Política, ética y realidad

Los griegos, como se sabe, disponían de un sistema político en el que muchos, muchos ciudadanos participaban en algún momento de su vida, por supuesto temporalmente, en la gestión ordinaria de la cosa pública. Incluso para algunas de estas actividades se recurría al sorteo como sistema de selección. De esta forma gran parte de la ciudadanía, con el paso del tiempo, adquiría una cierta experiencia en el manejo de los asuntos públicos, encontrándose así en mejores condiciones de juzgar a los gestores y administradores de la res pública.

Obviamente, hoy la política ha cambiado y se requieren para algunas actividades unos conocimientos y unas capacidades especiales. Quien lo puede dudar. Sin embargo, el que muchos ciudadanos asuman responsabilidades públicas en algún momento, evitando la tendencia, todavía presente,  a que siempre estén los mismos o sus afines en la rectoría de las cosas públicas, es algo bueno, muy bueno para la salud democrática y para una mejor comprensión por parte del pueblo de la actividad política.

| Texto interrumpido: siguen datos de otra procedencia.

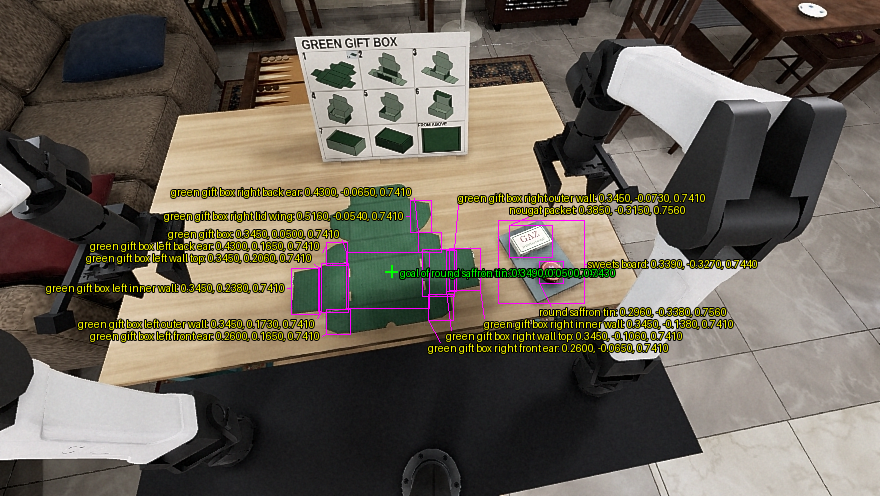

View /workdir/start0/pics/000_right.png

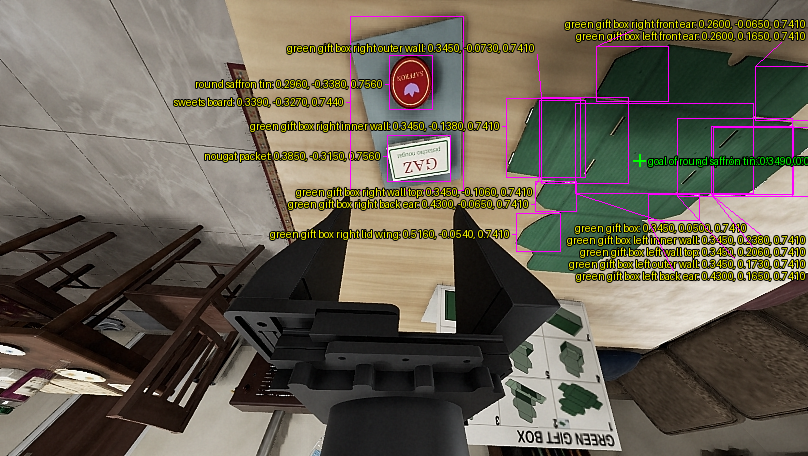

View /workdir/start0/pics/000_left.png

La razón de ser de la política es la mejora de las condiciones de vida de las personas. Su ejercicio correcto puede coadyuvar a resolver muchos problemas de las personas en su dimensión colectiva.  Cuándo la cabeza, y la voluntad, se centran en la resolución de los problemas de la colectividad, en cómo mejorar las condiciones de vida de los ciudadanos, entonces, aparece la mentalidad abierta, la metodología del entendimiento y, por supuesto, la sensibilidad social.

Sin embargo, como bien sabemos, es posible, y no poco frecuente, otra forma de estar y de trabajar en política. En efecto, con frecuencia  se aspira a permanecer y a conservar el estatus. Hay, no son pocos son auténticos profesionales de la conservación del poder por el procedimiento que sea. En este contexto, los problemas reales de las personas son secundarios porque lo primario y principal es tejer relaciones inquebrantables que blinden la adicción al mando.

Las encuestas que en este tiempo se dan a conocer acerca de la opinión de la ciudadanía acerca de los políticos y de la política son bien conocidas y no merecen mayores comentarios.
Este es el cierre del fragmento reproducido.